理由1:そもそもゲームが安定して動かないパフォーマンスの問題
『ポケモンS・V』はパフォーマンス(ゲームの描画処理など)に問題を抱えており、さまざまなレビューはもちろん多くのユーザーからもそれを指摘されている。
具体的にはフレームレートの低下が激しい。テレビゲームは1秒の間に30~60程度の静止画を連続で表示して動画を見せており、このフレームレートが高ければ高いほどなめらかな映像が見られるようになっている。
『ポケモンS・V』はオープンワールドになって多くのポケモンを描写する必要があるからか、このフレームレートが非常に低下しやすい。雨が降ったり草が多い場所に行くとフレームレートが落ち、プレイヤーはゲームそのものが遅くなったかのような印象を受ける。
伝説のポケモンに乗って高速で移動しているはずなのに、水中にいるかのように思うように動けない。筆者が体験した限りでは、むしろこういう状況にならないときのほうが珍しいような状況で、ストレスになるのも当然である。
また、描画範囲が非常に狭い。たとえば遠くにいるポケモンの動きを簡略化するなどして処理を軽くするテクニックはほかのゲームでも活用されるのだが、『ポケモンS・V』の場合はこれを明らかにやりすぎな状況だ。
学校の教室にいる生徒たちは動きが簡略化されすぎてカクカクになっているし、街中では人が急に消えたり現れたりする。フィールドも高速で移動するとポケモンの出現が間に合わず数が極めて少なくなったりと、明らかな違和感を生むほど描写を省略しすぎなのである(おまけに、そこまでしているのにフレームレートが低くなりやすいのだ)。
バグも多く、エラー落ちしてゲームが強制終了するのも珍しくない。おまけに現在は、ポケモンや道具の増殖バグが見つかったのではないかと騒ぎになっている。ポケモンは通信対戦・交換といった要素もあるので、それらを増やせてしまう不具合は大きな問題なのだ。

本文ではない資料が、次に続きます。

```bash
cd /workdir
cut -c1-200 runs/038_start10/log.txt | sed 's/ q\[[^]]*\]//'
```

もともとオープンワールドのゲームは広大な世界を作らなければならない以上、バグや不具合は発生しやすいものである。それ自体に目をつむることは難しくないものの、パフォーマンスの低さは目に余る。オープンワールドのゲームは遠くのキレイな景色を眺めるのも楽しみのひとつなのに、『ポケモンS・V』はその景色の描写が極めて大雑把なのだから。